Держа сковородку на вытянутой руке, забыв на общем столе остатки картошки, он выбрался в коридор и побрёл к своей комнате.
– Всё в порядке? – окликнули из кухни, кажется, Катя, а может, кто-то другой.
Олег мотнул головой и ускорил шаг. Навалившись на дверь, почти упал внутрь комнаты. Сковородка накренилась, половина кривых, недожаренных долек просыпалась на пол. От запаха масла кружилась голова. Олег сунул сковородку в пустой шкаф, захлопнул дверцу, нараспашку открыл окно и встал, вцепившись в подоконник. Где-то на горизонте сверкали те самые высотки, на которые он ещё утром смотрел из своей родной квартиры. Правда, вид отсюда открывался совсем иной.
– Дауншифтинг, – пробормотал Олег, чувствуя, как горячо и щекотно становится за переносицей. Огоньки за решёткой поплыли вбок, и он понял, что кружится голова. Держась за мебель, добрался до кровати. Сел. Лёг. Закрыл глаза и провалился в темноту – плотную, вязкую, неизмеримо глубокую. Падал и падал, никак не достигал дна, устал лететь. На уши давило, белые всполохи под веками вертелись волчком, тьма сгущалась, а падение длилось и длилось.
Когда оно кончилось, Олег открыл глаза и понял, что наступило утро.
* * *
В школу не надо. Квартира пристроена. В банк – нужно, но не горит. В институт – то же самое, да и что там делать? Устраиваться надо летом, во время приёмной кампании. Можно, конечно, сходить, посмотреть, разведать – может быть, Наталья права, не стоит искать лучшего от хорошего, сюда же и поступать. Но Олег даже представления не имел, на кого учат в этом инженерном. Да и к математике с физикой никогда не тяготел.
– Ладно. Посмотрим…
В любом случае, на дворе стоял февраль, и думать о поступлении было не то чтобы слишком рано… но и не впритык. Дело терпит.

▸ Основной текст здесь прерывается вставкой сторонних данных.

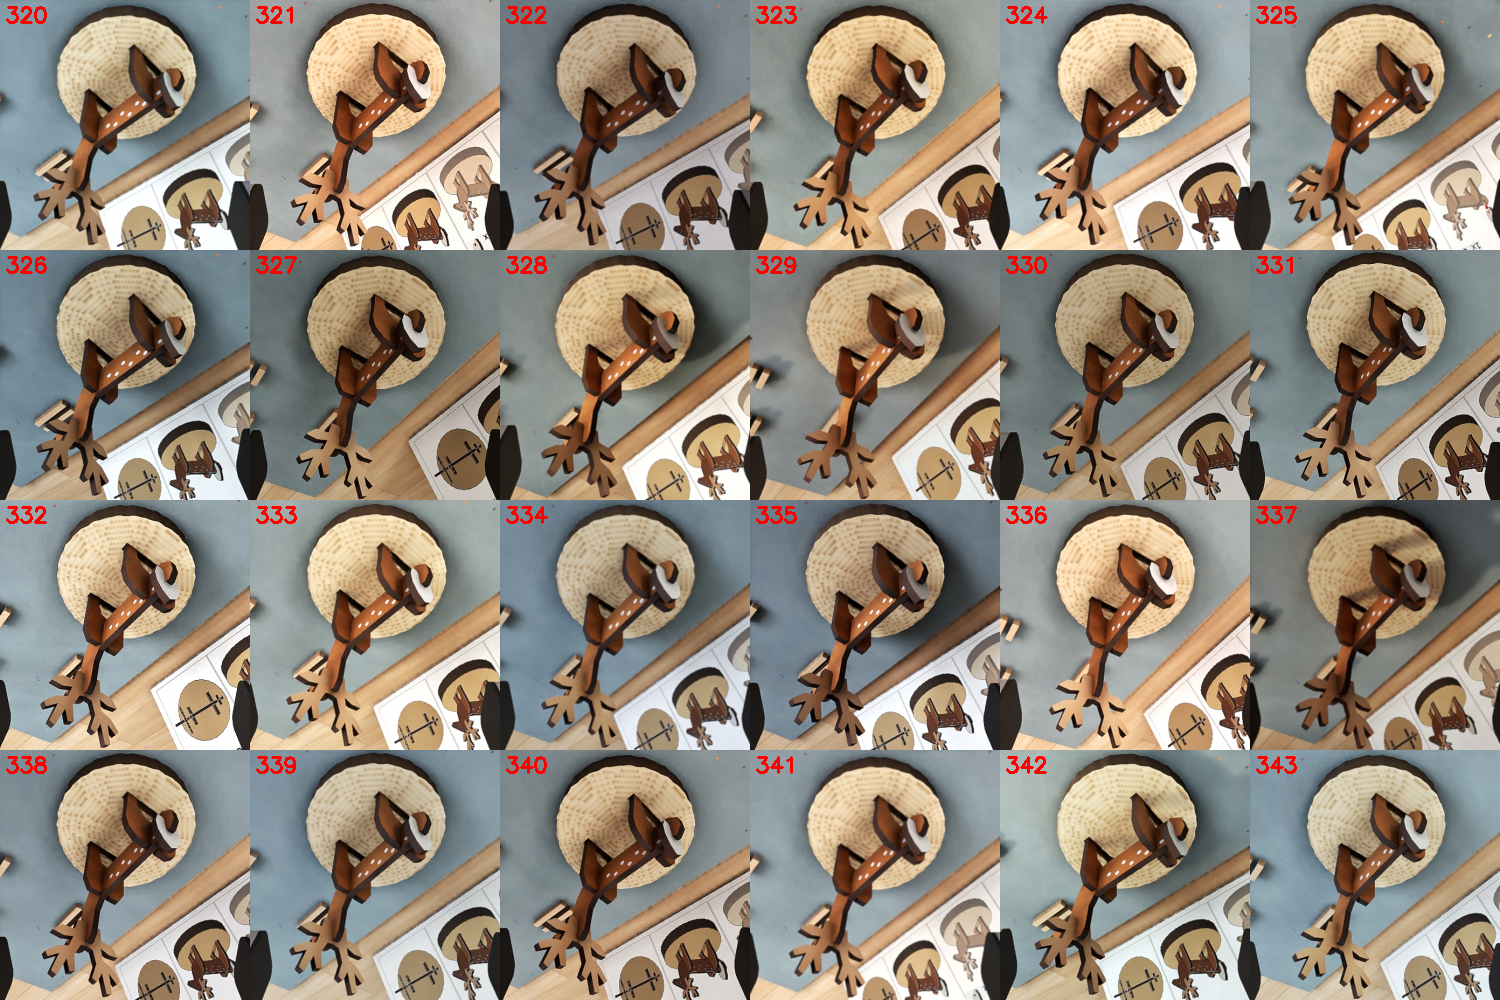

Мамины счета тоже терпят; после того, как арендаторы дали залог и за душой появилась наличка, стало спокойней. За ночь навалилась тупая тоска, приглушившая и звуки, и краски. Что-то хорошее всё-таки было во вчерашнем дне – теплилось такое чувство; но что именно – Олег вспомнить не мог, будто перед глазами задёрнули занавеску.
Проснувшись, он долго пялился в сетку верхней кровати и просвечивавший меж прутьев матрас. Перебирал варианты, пытаясь отыскать себе дело. Но причины встать прямо сейчас, сей же миг, не находил.
Снаружи клубились тучи. Кто-то сновал по коридору, но шумели несильно.
– Спать. Спать.
Но больше не спалось; ёжась, Олег натянул одеяло до носа, но холод пробирал до костей. Сел, дотянулся до куртки, накинул на себя, лёг снова. От куртки почему-то пахло дымом, и манжеты были противно-влажные. Где он вчера был? Что делал?.. С кем?..
Вспомнилось про картошку. Тут же набежала слюна. Он ведь так и не поел накануне. Где был? Что делал? Тут же пришла на ум Катя, с усталыми глазами и рыжими косами. Как он с ней познакомился, где видел, при чём тут картошка? Но сковородку из шкафа Олег всё-таки вытащил, водрузил на стол, спохватился: есть-то нечем. Наломал руками купленный вчера хлеб. Управляясь двумя горбушками как китайскими палочками, принялся за холодную, несолёную, полусырую и кое-как нарезанную картошку.
– Слезами посоли.
Он бы испугался, если бы голос был мамин или отцов. Но произнёс это голос совершенно незнакомый, механический, звонкий. Олег даже не повернулся; тысячу раз читал о том, что при сильных стрессах возможны галлюцинации. Спасибо, не зрительные.
– Будет, будет.
Голос был скорее девичий, но уж слишком звонкий, почти детский. Олег всё-таки обернулся. Разумеется, никого не было. Пыльная, необжитая комната. Молочная пустота за окном. Никаких гостей; никаких голосов. Десятый час. Как же медленно идёт время, когда ничего не ждёшь, да и ждать нечего.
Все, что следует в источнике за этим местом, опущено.